Sumário (da responsabilidade do relator): 1 - O contrato de depósito é aquele pelo qual uma das partes entrega à outra uma coisa, móvel ou imóvel, para que a guarde e a restitua quando for exigida. O depósito é irregular quando tenha por objeto coisas fungíveis; neste, a obrigação de restituição converte-se de específica em genérica. 2 – O mandato sem representação é o contrato pelo qual alguém confia a outrem, em nome do segundo mas no interesse e por conta do primeiro, a realização de um ato jurídico relativo a interesses deste, assumindo o mandatário a obrigação da prática do ato. 3 – Se perante uma determinada situação de facto, a decisão da causa não depende da qualificação negocial que se faça, ou seja, sempre está em causa, apenas, o apuramento do que é devido ao autor, independentemente de como se qualifique o negócio, a questão da qualificação não reveste mais que um caráter teórico. 4 – Ainda assim, se não é possível em sede fáctica apurar os contornos do alegado “mandato” e o “mandato” sempre foi, sendo-o apenas e sem se apurar ter sido mais, um verdadeiro contrato de depósito irregular, é este o negócio que deve ter-se por celebrado, independentemente do nome que os contraentes pretenderam dar-lhe. 5 – Sob pena de abusiva violação da boa-fé, não pode o autor invocar agora a nulidade do depósito irregular, por falta de forma, servindo-se apenas da qualificação jurídica, com a qual discorda. Com efeito, o negócio (sendo o mesmo e o único apurado) não pode ser válido ou nulo consoante a sua qualificação: Se o tribunal considerasse que se estava perante um mandato sem representação, o negócio era válido; se o tribunal considerasse que (o mesmo negócio) se traduz num depósito irregular, então já seria nulo.

Processo 6452/10.3TBMTS.P1 Recorrente – B….

Recorridos – C… e D….

Relator: José Eusébio Almeida; Adjuntos: Carlos Gil e Carlos Querido.

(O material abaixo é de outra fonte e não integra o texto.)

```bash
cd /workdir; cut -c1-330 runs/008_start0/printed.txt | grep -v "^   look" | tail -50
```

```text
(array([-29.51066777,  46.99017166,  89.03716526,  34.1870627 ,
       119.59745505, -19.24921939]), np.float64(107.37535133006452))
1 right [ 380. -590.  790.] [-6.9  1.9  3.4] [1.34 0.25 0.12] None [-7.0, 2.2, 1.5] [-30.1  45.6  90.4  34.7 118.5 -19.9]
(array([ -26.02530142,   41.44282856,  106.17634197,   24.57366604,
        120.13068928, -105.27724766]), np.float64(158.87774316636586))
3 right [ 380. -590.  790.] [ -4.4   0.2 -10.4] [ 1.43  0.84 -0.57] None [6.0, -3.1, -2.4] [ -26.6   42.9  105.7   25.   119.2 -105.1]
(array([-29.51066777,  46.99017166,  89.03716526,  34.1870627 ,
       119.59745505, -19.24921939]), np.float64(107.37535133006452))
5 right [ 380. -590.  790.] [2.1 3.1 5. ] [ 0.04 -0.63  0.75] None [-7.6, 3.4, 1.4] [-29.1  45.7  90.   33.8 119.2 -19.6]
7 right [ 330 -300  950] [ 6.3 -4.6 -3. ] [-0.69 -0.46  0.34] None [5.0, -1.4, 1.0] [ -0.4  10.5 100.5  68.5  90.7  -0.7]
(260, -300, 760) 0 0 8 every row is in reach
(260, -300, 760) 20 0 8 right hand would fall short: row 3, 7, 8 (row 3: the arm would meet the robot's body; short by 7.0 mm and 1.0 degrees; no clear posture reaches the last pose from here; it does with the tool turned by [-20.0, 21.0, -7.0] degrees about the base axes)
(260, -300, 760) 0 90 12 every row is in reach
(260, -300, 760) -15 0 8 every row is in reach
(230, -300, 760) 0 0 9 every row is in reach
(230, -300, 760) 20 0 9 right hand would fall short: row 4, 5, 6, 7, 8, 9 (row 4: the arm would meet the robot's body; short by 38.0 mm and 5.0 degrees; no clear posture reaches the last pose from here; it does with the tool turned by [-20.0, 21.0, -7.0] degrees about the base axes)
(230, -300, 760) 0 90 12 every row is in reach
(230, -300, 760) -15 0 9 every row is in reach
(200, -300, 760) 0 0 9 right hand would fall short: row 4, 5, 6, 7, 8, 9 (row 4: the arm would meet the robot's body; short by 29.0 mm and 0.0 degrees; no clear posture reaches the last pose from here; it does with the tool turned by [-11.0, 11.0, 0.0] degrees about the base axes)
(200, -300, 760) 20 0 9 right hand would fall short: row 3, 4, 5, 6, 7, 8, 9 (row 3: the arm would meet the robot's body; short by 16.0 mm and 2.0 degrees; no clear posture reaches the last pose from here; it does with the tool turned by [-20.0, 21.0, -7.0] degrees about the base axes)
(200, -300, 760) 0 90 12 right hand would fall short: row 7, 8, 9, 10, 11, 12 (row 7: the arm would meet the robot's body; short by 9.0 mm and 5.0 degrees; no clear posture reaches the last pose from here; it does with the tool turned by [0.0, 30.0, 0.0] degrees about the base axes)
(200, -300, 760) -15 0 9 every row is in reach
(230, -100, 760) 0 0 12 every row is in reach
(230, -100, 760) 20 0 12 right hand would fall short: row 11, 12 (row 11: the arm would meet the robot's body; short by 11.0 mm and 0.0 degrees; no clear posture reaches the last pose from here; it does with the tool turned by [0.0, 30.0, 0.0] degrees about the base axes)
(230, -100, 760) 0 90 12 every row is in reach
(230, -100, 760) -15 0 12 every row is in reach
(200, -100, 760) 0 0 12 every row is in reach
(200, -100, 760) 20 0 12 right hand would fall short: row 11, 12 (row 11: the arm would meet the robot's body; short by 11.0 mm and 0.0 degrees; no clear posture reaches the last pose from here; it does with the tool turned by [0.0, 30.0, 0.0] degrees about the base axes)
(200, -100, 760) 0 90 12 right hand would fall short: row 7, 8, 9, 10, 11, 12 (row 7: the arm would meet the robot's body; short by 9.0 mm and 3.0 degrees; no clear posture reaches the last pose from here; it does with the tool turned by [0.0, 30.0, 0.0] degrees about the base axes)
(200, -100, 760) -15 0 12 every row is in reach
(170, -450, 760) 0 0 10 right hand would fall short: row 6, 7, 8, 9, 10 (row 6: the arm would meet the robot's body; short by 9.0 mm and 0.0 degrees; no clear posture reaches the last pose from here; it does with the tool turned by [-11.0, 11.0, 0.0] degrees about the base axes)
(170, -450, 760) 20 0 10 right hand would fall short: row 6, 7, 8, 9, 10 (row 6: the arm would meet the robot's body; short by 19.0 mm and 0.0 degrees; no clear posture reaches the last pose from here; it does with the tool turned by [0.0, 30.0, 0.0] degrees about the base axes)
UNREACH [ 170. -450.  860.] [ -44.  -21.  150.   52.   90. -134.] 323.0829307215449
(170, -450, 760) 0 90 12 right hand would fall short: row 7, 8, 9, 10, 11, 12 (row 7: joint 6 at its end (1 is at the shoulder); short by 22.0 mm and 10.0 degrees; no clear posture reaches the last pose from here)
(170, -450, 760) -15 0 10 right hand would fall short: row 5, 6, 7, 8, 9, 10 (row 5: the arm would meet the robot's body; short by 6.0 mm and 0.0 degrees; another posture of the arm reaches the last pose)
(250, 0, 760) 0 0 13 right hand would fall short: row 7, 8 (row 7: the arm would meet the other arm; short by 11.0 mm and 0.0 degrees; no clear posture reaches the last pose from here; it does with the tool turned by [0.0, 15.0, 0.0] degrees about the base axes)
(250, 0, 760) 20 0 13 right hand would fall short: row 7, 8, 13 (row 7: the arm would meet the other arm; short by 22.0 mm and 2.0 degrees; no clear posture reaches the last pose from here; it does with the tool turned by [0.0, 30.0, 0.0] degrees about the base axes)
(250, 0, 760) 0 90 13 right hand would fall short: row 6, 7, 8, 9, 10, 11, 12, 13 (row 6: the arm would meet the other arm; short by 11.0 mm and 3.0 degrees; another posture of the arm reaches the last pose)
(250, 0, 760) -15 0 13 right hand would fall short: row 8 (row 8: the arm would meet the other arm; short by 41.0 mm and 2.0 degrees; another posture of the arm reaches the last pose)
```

Acordam na Secção Cível do Tribunal da Relação do Porto: 1 – Relatório 1.1 – Os autos na 1.ª instância: B… instaurou a presente ação contra C… (e o entretanto falecido marido desta, E…) e posteriormente D… e pediu a condenação dos réus a: a) Reconhecerem que a conta n.º …………, do F…, aberta em 24.9.2004 e titulada em nome deles, foi até 24.11.2009 propriedade exclusiva do autor, bem como os valores e dinheiro aí depositados; b) Devolverem ao autor o montante de 146.754,12€, acrescido de juros à taxa legal, desde 24.11.2009, ascendendo a 5.194,61€ os vencidos em 13.10.2010 – pedido este que foi posteriormente ampliado no montante de 1.464,36€, acrescido de juros desde 19.01.2004, ascendendo a 399,75€ os vencidos em 14.12.2010; c) Pagarem as prestações 56.ª a 60.ª, referidas no artigo 91.º da petição, no montante de 1.330,00€ cada uma, nas datas dos seus vencimentos (respetivamente entre 15.10.2010 e 15.2.2011), no total de 6.650,00€; d) Pagarem os juros da descapitalização que abusivamente fizeram das economias do autor ao longo de 5 anos, a liquidar em execução de sentença; e) Indemnizarem o autor por danos não patrimoniais no montante de 15.000,00€.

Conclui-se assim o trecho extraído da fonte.